Gus Dur praktis itu, Gus Dur di dalam praktik politik dan praktik perjuangannya, baik di PKB, di negara, maupun di NU. Nah, tetapi praktik Gus Dur, praktik perjuangannya dilandasi oleh Gus Dur yang teoritis. Artinya dilandasi oleh pemikiran. Nah, saya lihat selama ini, -ya ini mungkin pembagian wilayah kerja aja ya, teman-teman yang memang masuk di dalam praktik Gus Dur, saya memilih di ruang-ruang teoritisnya. Itu yang pertama. 

Yang kedua, jelas sekali selama ini kan Gus Dur itu pemikir. Kalau tidak kita tidak dijaga pemikirannya melalui diskusi-diskusi yang intens, ya warisan itu akan jadi warisan “berdebu” di dalam buku-bukunya yang mungkin hanya sekilas sekali ditengok dan dibaca. Padahal kan kalau pemikiran terhenti pada teks, dia hanya terhenti pada teks. Bukan menjadi pemikiran. Menjadi pemikiran itu kan ketika diperbincangkan.
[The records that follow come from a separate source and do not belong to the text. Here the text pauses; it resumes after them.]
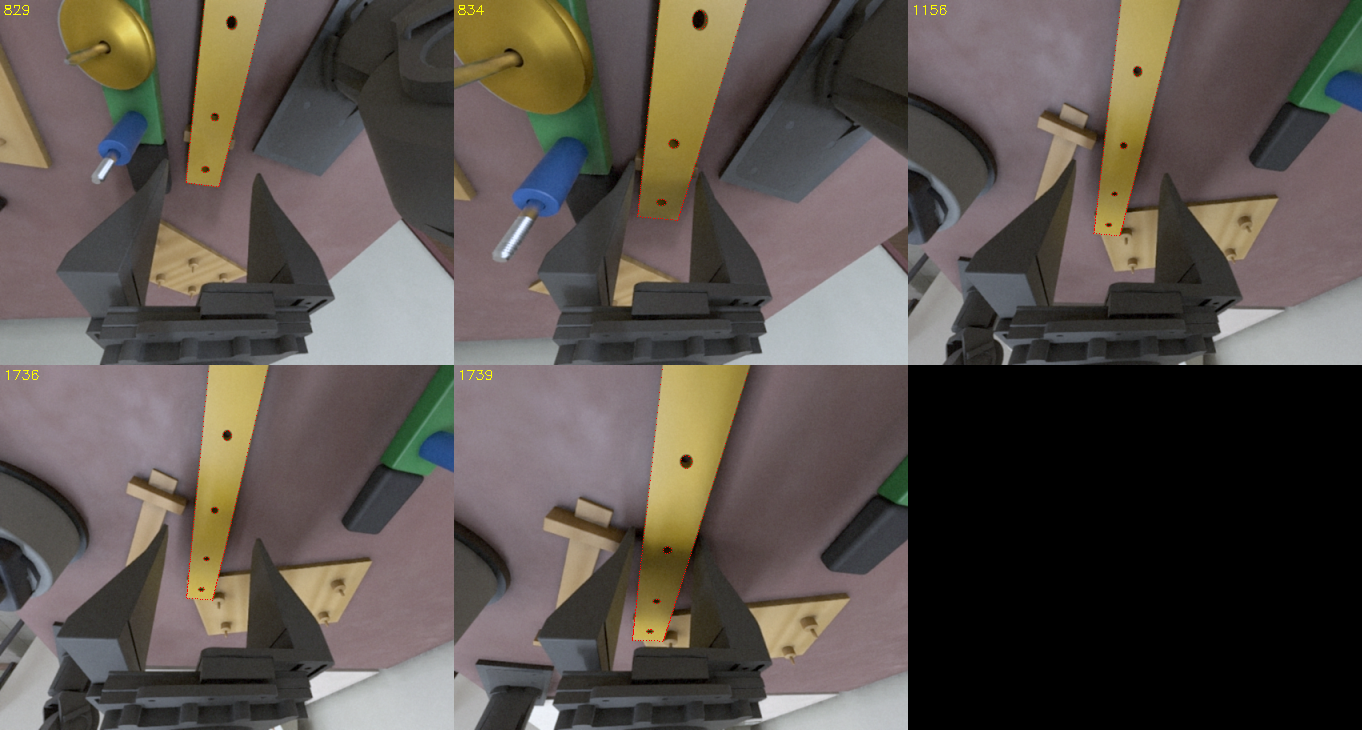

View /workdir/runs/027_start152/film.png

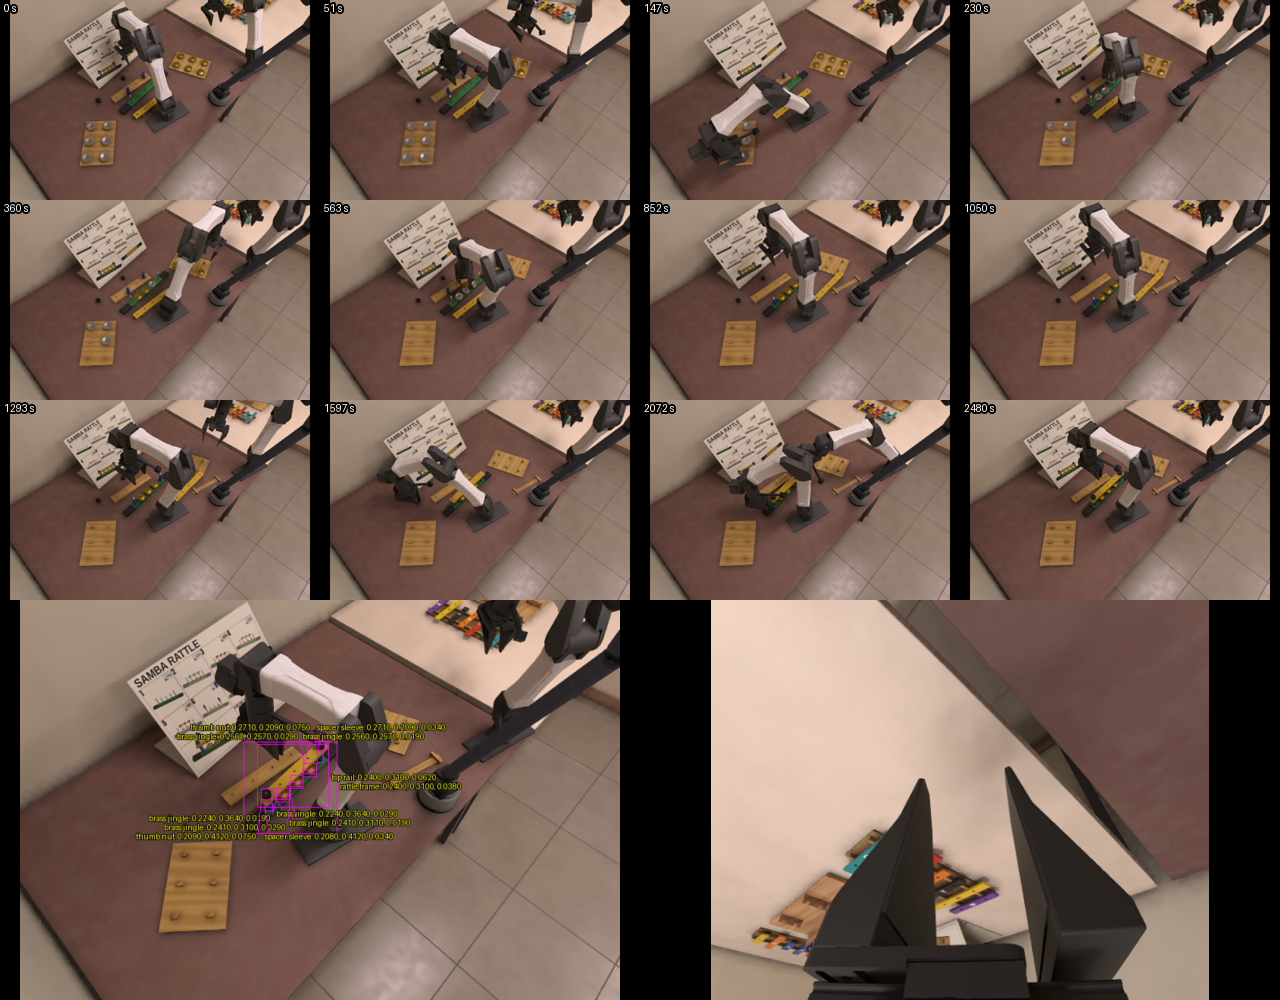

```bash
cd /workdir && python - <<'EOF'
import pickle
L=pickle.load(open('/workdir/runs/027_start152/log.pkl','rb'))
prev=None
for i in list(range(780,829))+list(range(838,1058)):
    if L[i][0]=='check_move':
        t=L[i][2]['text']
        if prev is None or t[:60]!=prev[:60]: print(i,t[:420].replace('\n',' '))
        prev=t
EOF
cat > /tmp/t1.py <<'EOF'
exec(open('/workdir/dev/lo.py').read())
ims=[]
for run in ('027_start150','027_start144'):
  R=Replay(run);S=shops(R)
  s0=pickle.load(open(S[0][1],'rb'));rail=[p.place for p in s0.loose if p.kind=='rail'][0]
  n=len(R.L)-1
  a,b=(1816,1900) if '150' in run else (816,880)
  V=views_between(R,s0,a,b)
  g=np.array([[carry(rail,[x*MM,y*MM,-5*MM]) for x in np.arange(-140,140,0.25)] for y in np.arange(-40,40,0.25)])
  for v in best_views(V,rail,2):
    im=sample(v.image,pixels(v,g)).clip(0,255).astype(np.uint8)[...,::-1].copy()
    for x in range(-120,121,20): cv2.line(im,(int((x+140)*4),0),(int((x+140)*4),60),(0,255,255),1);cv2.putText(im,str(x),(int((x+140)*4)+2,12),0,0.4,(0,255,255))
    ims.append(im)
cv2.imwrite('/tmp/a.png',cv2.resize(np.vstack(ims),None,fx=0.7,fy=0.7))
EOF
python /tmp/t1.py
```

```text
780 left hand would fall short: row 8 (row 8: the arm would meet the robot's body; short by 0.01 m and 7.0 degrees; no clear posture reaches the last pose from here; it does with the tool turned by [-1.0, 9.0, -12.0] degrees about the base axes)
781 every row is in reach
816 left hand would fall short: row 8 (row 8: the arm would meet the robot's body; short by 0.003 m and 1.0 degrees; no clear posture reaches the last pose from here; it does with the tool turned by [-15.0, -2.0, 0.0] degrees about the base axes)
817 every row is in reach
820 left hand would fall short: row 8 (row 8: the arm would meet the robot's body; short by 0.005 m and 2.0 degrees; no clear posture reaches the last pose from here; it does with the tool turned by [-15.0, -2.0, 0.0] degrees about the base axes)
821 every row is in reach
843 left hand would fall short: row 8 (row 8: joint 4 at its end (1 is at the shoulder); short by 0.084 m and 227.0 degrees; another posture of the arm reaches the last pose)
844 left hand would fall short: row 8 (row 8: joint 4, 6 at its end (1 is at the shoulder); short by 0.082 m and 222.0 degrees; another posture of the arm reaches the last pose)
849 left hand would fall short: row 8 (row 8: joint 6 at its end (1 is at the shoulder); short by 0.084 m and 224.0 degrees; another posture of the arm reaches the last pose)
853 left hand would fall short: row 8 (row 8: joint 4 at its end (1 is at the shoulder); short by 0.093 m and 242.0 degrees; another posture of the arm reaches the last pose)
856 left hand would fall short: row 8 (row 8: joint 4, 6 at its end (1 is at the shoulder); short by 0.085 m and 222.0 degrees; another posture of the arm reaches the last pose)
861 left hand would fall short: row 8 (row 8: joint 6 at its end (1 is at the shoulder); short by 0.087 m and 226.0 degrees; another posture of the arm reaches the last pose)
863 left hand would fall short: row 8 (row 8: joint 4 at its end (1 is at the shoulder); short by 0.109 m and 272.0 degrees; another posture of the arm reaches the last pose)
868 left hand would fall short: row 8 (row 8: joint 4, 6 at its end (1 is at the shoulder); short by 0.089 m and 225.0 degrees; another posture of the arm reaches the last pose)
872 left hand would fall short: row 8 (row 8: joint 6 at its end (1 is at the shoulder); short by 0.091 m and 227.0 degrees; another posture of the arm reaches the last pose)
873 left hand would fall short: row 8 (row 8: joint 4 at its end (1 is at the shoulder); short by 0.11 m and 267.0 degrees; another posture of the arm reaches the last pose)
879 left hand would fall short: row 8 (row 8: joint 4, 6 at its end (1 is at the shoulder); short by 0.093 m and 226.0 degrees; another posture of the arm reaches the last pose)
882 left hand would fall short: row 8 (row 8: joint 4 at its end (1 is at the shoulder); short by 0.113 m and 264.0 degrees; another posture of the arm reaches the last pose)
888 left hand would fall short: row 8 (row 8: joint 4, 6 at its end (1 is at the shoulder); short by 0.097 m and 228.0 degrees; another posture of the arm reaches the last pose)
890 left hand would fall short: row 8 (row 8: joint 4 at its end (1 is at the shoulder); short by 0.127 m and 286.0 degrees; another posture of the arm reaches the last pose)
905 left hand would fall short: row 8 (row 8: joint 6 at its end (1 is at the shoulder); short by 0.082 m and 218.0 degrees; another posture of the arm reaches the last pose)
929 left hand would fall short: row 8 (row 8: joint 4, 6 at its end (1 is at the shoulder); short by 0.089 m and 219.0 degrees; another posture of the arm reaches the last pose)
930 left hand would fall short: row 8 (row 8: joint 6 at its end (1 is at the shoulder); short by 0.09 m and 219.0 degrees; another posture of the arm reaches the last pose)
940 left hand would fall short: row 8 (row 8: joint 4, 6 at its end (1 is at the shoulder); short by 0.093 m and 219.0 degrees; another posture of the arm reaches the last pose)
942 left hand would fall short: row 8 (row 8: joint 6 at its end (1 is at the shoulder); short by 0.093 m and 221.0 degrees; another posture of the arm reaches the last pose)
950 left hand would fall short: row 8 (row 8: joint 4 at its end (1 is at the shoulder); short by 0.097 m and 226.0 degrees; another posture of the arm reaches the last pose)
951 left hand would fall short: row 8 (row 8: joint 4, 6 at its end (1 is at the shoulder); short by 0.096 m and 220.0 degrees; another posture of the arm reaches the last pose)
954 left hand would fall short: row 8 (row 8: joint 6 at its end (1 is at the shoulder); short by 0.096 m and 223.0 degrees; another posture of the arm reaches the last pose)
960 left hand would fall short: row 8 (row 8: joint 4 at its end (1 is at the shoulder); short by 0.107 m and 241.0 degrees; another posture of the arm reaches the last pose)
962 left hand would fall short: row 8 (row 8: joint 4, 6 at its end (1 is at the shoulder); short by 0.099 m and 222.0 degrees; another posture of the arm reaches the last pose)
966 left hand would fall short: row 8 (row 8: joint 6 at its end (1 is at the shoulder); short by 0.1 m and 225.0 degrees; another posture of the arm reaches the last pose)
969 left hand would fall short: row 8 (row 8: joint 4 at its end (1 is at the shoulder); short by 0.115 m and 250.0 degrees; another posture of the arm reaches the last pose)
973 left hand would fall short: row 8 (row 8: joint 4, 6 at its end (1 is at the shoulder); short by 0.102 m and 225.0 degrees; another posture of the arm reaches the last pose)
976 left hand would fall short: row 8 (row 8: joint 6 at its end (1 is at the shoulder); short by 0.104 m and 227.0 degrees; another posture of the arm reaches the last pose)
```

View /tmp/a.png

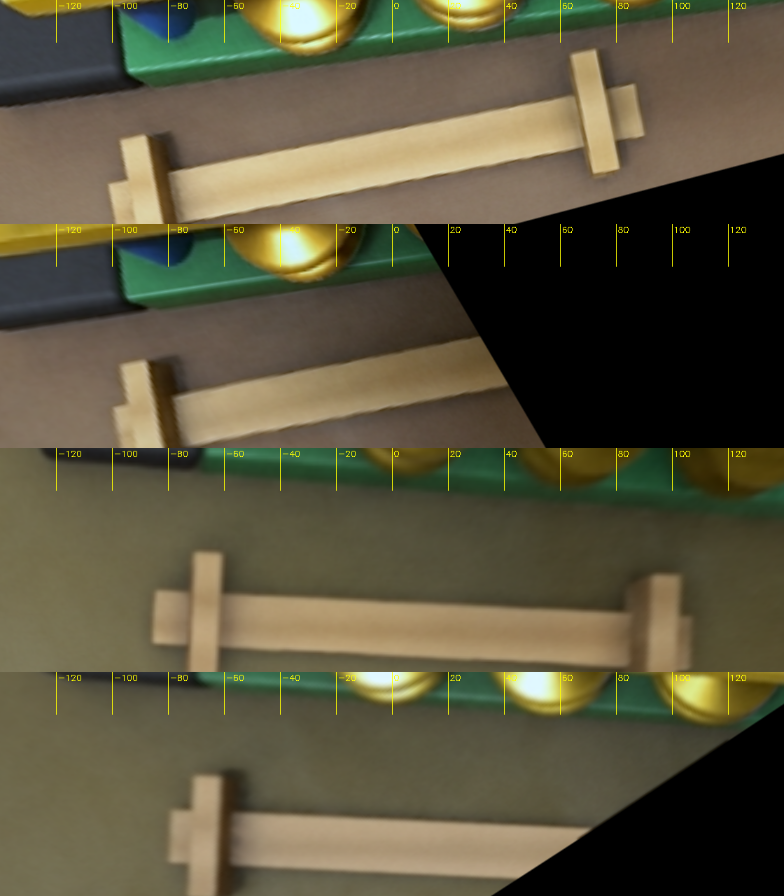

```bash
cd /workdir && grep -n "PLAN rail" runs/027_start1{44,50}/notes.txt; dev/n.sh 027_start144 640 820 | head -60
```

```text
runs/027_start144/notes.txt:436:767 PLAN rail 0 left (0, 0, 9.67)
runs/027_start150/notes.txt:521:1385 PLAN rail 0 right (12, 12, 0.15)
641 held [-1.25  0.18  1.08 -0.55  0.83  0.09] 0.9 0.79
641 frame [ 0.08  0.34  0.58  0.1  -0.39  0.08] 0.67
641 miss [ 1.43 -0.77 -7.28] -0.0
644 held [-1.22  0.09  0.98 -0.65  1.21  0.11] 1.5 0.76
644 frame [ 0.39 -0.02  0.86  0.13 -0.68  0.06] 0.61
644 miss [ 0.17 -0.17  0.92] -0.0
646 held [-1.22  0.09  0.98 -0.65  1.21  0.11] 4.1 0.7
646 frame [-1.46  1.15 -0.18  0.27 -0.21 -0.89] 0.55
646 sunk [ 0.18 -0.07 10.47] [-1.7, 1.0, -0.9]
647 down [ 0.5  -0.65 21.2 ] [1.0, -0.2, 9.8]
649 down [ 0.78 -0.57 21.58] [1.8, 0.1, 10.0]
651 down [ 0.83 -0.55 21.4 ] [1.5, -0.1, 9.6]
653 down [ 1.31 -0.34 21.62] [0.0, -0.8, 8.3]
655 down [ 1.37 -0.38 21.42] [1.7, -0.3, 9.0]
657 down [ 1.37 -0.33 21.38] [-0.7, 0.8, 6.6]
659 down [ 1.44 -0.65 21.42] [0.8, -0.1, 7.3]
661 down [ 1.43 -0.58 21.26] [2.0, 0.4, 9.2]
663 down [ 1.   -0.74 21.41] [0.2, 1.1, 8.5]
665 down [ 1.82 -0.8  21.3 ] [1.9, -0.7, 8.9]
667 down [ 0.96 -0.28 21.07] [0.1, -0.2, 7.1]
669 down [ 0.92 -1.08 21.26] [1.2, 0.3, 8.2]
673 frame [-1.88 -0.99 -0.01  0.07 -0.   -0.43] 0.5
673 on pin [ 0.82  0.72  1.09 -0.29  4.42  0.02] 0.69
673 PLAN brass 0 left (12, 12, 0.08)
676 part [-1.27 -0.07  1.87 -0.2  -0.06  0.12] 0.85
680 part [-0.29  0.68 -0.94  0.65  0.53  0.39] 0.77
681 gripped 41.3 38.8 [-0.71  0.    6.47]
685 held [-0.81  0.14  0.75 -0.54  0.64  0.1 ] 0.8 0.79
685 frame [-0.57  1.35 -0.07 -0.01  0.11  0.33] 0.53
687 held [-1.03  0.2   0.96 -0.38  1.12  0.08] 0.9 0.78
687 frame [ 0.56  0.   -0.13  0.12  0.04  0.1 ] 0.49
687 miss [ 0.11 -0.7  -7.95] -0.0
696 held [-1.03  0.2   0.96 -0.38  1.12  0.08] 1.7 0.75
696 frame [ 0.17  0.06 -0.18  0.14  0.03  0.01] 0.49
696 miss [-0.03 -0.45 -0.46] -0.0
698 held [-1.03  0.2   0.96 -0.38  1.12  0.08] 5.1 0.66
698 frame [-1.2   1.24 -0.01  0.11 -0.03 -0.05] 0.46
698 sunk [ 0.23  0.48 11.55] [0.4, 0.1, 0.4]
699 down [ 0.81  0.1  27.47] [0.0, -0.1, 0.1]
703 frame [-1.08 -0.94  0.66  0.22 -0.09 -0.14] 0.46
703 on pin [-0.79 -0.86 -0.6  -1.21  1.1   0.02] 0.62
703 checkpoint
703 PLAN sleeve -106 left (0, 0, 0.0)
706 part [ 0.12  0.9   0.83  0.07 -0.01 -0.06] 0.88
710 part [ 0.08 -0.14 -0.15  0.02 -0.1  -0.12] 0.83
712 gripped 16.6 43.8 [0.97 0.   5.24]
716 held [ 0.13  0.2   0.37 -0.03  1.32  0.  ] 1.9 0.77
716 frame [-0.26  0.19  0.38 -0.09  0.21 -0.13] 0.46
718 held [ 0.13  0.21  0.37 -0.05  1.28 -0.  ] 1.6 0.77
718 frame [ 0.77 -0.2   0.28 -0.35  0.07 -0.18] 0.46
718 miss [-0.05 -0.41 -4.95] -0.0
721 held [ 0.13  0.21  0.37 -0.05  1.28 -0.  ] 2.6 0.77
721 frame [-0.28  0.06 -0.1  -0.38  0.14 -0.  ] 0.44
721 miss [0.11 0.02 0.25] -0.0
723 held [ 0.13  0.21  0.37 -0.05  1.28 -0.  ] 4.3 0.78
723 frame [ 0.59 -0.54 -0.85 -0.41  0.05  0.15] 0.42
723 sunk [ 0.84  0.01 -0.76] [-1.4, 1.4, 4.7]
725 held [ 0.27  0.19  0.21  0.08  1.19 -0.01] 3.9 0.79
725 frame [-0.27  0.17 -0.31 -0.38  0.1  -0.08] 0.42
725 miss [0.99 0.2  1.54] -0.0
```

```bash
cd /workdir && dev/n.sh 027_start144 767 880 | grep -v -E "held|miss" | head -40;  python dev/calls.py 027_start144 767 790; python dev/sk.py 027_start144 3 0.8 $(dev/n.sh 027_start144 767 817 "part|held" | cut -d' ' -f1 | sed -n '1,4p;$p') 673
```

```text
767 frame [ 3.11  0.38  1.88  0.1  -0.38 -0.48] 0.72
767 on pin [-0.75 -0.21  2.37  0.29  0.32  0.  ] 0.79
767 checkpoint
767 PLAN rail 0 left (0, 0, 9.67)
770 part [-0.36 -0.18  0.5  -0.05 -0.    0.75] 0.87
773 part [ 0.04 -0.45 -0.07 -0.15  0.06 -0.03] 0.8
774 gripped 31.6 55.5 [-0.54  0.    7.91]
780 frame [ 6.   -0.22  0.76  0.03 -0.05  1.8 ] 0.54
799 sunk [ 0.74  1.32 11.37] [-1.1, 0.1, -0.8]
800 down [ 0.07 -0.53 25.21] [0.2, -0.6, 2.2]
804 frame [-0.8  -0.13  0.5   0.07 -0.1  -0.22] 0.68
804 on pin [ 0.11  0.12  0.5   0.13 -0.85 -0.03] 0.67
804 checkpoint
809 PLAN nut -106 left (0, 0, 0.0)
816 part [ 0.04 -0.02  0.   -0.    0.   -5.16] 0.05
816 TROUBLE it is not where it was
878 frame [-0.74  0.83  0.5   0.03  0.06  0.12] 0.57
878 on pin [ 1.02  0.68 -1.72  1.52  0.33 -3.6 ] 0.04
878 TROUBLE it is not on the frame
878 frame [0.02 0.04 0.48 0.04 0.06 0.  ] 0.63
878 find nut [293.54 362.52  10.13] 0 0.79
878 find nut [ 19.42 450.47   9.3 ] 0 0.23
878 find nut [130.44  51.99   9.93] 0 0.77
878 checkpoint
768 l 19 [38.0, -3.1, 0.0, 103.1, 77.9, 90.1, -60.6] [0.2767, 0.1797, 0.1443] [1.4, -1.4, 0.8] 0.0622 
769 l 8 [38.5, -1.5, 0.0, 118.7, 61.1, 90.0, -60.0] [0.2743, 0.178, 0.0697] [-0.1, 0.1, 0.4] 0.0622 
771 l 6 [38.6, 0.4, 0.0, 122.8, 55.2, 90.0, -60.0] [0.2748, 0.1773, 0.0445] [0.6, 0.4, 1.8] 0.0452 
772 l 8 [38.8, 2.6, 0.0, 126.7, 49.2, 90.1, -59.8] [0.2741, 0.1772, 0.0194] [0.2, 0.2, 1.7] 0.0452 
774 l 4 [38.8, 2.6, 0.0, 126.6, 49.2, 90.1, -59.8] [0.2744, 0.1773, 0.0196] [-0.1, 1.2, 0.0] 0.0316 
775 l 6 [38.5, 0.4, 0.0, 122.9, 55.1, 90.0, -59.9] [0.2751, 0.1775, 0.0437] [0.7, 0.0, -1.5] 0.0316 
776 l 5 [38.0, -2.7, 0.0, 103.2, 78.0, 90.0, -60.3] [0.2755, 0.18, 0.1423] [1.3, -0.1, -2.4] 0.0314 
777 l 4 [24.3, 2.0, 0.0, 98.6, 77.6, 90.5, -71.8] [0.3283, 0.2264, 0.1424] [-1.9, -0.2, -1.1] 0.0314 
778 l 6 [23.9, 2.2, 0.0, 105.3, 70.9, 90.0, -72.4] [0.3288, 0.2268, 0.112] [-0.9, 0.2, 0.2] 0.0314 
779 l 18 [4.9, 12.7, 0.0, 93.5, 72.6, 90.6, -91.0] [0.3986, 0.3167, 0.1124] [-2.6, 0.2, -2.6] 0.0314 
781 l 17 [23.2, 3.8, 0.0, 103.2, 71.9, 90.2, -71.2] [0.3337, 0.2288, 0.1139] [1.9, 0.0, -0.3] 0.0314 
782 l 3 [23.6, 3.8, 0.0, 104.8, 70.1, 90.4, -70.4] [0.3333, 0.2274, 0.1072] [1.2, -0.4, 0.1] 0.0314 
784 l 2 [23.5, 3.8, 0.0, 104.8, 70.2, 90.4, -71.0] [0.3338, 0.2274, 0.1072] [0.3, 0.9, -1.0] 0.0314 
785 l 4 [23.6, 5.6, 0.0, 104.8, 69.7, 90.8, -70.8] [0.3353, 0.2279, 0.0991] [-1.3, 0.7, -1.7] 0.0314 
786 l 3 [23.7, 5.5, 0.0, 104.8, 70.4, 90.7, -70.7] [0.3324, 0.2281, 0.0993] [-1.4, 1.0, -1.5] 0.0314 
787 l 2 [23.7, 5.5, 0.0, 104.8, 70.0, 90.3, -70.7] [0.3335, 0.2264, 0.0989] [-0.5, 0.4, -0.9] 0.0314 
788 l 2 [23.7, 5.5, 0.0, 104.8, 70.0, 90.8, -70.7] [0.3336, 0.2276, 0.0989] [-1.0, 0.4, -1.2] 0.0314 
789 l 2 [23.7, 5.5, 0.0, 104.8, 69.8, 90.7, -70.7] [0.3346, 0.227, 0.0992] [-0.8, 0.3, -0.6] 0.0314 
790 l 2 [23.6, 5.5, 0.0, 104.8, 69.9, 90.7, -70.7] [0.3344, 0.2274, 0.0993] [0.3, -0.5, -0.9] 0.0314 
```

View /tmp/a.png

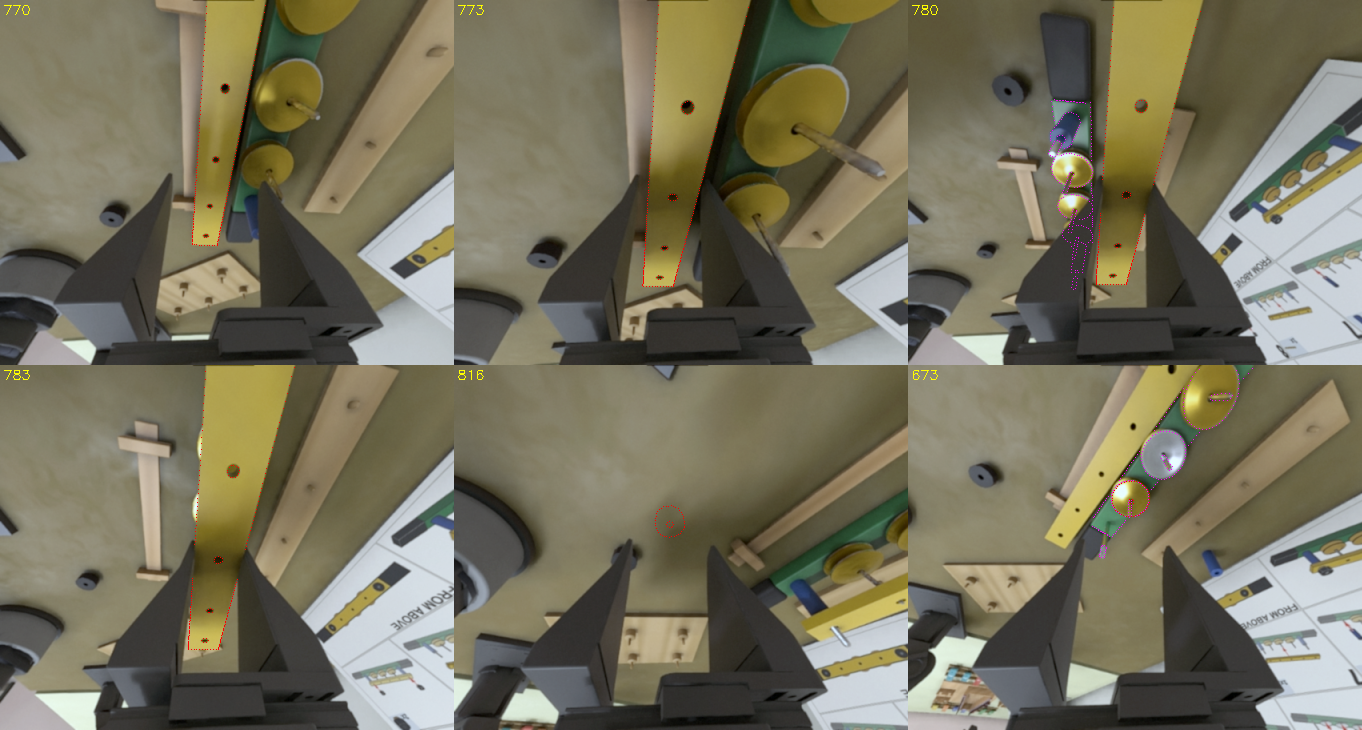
Dari perbincangan itu bisa kemudian ditindaklanjuti, bisa dikritisi, bisa menjadi inspirasi. Jadi, aku kebetulan pernah nyantri dengan beliau, ya merasa beban moral. Makanya kemudian yang kupilih kan kursus. Kursus ini kan artinya satu langkah menuju, kita bedakan antara diskusi dengan kursus ya. Diskusi kan tidak ada silabus, hanya sekadar berbagi informasi. Tapi kalau kursus itu ada silabus, dan metodenya juga metode klasikal. Artinya di situ tidak hanya ada pembicara, tetapi ada tutor, pengajar. 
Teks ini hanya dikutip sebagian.